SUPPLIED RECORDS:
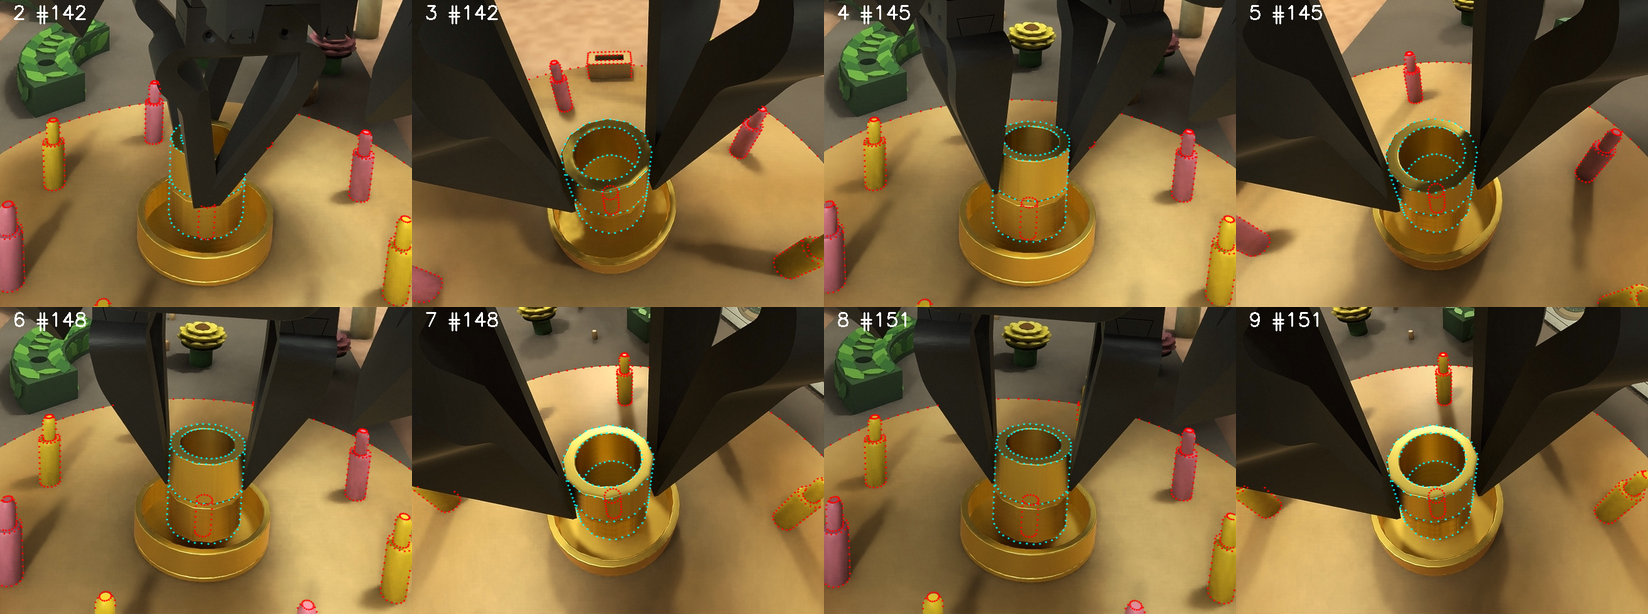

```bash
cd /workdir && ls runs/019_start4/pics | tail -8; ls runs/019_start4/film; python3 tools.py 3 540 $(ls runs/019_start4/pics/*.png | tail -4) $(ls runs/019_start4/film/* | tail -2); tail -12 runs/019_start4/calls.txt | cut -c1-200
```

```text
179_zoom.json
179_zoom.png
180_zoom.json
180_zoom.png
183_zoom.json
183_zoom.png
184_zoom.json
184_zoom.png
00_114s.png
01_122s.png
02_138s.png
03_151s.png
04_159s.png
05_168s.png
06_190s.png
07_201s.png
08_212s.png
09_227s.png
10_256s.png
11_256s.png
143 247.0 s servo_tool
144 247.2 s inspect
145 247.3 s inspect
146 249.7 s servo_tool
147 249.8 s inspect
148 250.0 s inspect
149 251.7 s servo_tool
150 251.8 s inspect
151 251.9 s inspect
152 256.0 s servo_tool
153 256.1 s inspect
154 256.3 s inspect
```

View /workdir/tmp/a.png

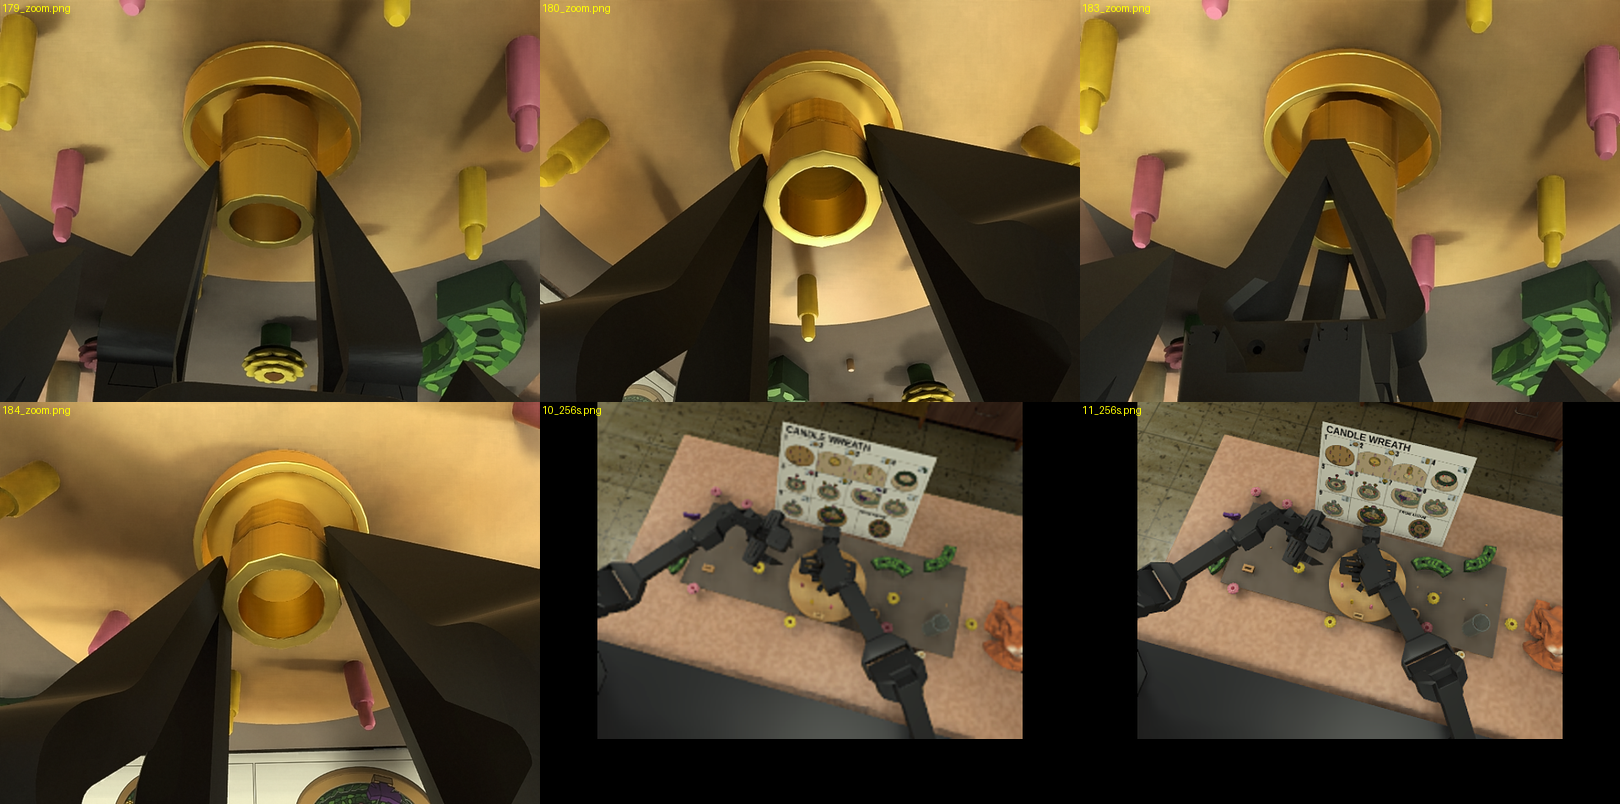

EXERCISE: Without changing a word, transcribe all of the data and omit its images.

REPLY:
```bash
cd /workdir && ls runs/019_start4/pics | tail -8; ls runs/019_start4/film; python3 tools.py 3 540 $(ls runs/019_start4/pics/*.png | tail -4) $(ls runs/019_start4/film/* | tail -2); tail -12 runs/019_start4/calls.txt | cut -c1-200
```

```text
179_zoom.json
179_zoom.png
180_zoom.json
180_zoom.png
183_zoom.json
183_zoom.png
184_zoom.json
184_zoom.png
00_114s.png
01_122s.png
02_138s.png
03_151s.png
04_159s.png
05_168s.png
06_190s.png
07_201s.png
08_212s.png
09_227s.png
10_256s.png
11_256s.png
143 247.0 s servo_tool
144 247.2 s inspect
145 247.3 s inspect
146 249.7 s servo_tool
147 249.8 s inspect
148 250.0 s inspect
149 251.7 s servo_tool
150 251.8 s inspect
151 251.9 s inspect
152 256.0 s servo_tool
153 256.1 s inspect
154 256.3 s inspect
```

View /workdir/tmp/a.png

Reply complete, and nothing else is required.